We stopped for coffee in The Contented Pig. Odd place. I had a lovely chocolate and cherry cake. Nicely decorated, if slightly clichéd - carefully arranged junk; table decorated with a bottle of flowers, a Kilner jar of sugar lumps, a metal bucket of cutlery.
But their menu looked dated, straight from the 1970s. Laminated green cardboard, text in ALL CAPS in a dated font, and poorly described food eg cheese and tomato sandwich was a turn off. Yet, looking at the sandwiches delivered to other customers, I was pretty sure they would be South Downs or Sussex artisan cheese on 'proper' wholemeal. The waitress slopped both coffees as she brought them to our table. "D'you want me to clean up?" she asked, expecting the answer to be 'no', when she should have said "I'm sorry, shall I replace those?".
Later, we went into The River Breeze for decidedly mediocre fish and chips - greasy plaice, dull chips, peas that weren't even pea colour, and inedible, and tea out of a terminally drippy teapot.

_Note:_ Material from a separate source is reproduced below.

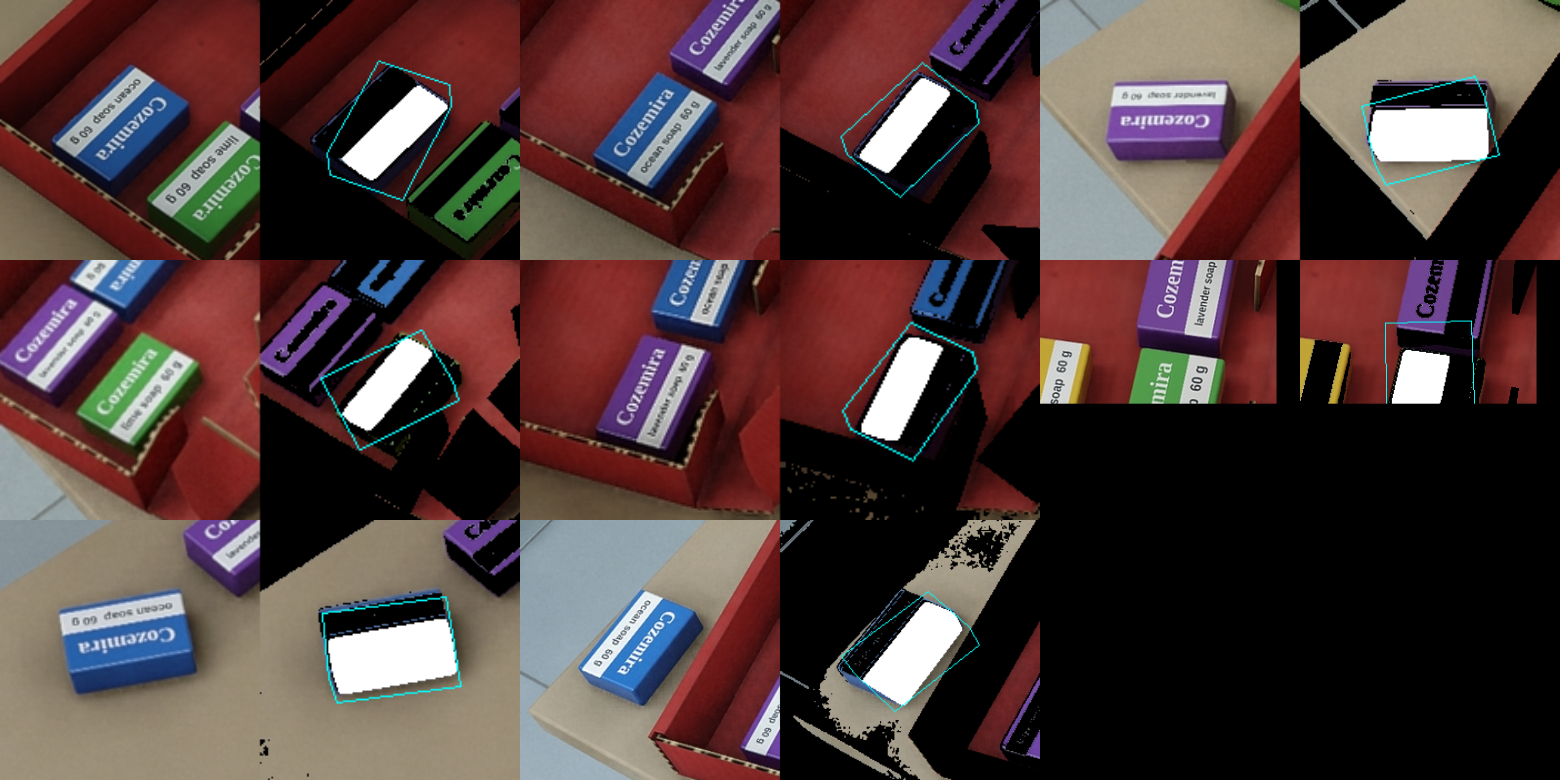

We spent most of the rest of the day strolling around the town. A soulless uninspiring place. I presume it's prosperous - politically Conservative, commutable to London, house prices comparable to South London - but the people looked as depressed and rundown as the town itself. Similar to what I observed in Chertsey. The English town centre is dead and needs reinventing.
We crossed the River Arun to West Beach. The original purpose of the day was to go to Climping Beach, recommended by both the internet and a friend as being one of the best beaches, so I now can't remember why we ended up in Littlehampton Town, rather than Climping Beach car park, a couple of miles from where we parked, and strolled around as the temperature plummeted.
The beach and its immediate surrounds are a nature reserve, but just inland is the inevitable golf course, with its unnaturally mown grass and its men posturing in garish age inappropriate hobby specific clothing.
The tide had turned, so we watched boats coming into harbour.
But the weather wasn't improving, so we went home.
We passed a new housing development outside the town. This was on elevated ground and should have afforded a decent view of the estuary. But, bizarrely, the houses were all oriented wrongly. the windowless gable ends faced the sea, the habitable rooms looked over a busy road.